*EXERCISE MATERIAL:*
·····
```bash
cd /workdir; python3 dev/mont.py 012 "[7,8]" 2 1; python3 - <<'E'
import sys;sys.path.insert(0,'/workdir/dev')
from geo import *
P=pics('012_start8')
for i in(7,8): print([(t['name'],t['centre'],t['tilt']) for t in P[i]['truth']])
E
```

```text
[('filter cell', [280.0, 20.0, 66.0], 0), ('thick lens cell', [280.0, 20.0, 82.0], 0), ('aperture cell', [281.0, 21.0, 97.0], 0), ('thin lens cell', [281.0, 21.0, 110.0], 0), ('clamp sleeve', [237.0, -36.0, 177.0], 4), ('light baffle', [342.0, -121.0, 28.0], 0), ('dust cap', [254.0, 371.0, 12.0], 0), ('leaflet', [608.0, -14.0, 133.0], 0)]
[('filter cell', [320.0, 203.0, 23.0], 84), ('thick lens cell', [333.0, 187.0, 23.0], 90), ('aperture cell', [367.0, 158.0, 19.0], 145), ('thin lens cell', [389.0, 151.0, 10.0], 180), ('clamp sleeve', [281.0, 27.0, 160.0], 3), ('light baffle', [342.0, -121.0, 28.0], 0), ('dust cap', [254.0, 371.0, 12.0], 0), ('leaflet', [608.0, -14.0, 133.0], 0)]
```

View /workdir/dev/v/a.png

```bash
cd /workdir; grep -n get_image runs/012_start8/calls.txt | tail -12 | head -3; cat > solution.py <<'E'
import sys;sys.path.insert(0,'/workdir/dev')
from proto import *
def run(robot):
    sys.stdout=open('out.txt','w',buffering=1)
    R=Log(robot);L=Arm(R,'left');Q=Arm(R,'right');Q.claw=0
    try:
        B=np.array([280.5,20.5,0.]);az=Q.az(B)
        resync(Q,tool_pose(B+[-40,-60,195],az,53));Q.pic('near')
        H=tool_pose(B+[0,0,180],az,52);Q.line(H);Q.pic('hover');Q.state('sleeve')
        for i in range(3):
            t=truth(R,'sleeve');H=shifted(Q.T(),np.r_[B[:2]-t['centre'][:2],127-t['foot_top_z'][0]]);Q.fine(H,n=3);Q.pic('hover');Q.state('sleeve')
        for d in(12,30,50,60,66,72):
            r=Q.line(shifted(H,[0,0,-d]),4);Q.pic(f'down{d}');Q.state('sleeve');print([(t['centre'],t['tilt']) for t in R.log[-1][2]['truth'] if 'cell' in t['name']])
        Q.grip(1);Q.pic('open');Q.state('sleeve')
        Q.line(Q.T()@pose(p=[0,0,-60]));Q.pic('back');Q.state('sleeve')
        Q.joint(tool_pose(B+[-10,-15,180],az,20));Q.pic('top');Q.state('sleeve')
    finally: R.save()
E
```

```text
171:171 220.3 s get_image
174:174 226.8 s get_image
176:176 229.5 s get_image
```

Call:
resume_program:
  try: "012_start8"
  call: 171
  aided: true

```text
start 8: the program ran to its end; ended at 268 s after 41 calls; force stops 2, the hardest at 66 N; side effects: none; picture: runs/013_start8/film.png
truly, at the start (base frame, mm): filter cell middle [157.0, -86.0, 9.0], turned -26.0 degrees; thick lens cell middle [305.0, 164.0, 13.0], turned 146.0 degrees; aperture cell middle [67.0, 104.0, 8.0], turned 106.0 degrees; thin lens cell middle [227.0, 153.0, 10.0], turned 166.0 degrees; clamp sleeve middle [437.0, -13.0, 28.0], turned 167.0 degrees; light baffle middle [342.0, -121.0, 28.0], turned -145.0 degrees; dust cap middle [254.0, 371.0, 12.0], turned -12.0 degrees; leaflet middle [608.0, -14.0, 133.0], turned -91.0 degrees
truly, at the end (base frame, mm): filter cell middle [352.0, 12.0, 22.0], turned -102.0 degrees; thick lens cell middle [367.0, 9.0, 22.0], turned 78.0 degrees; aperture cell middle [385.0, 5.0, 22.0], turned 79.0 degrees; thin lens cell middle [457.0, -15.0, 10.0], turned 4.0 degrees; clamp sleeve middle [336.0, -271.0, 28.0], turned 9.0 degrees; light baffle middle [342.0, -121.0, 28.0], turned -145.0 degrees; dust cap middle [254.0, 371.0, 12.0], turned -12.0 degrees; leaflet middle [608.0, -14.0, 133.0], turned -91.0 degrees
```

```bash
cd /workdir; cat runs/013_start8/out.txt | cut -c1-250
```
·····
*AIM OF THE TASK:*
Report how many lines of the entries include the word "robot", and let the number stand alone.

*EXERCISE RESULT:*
2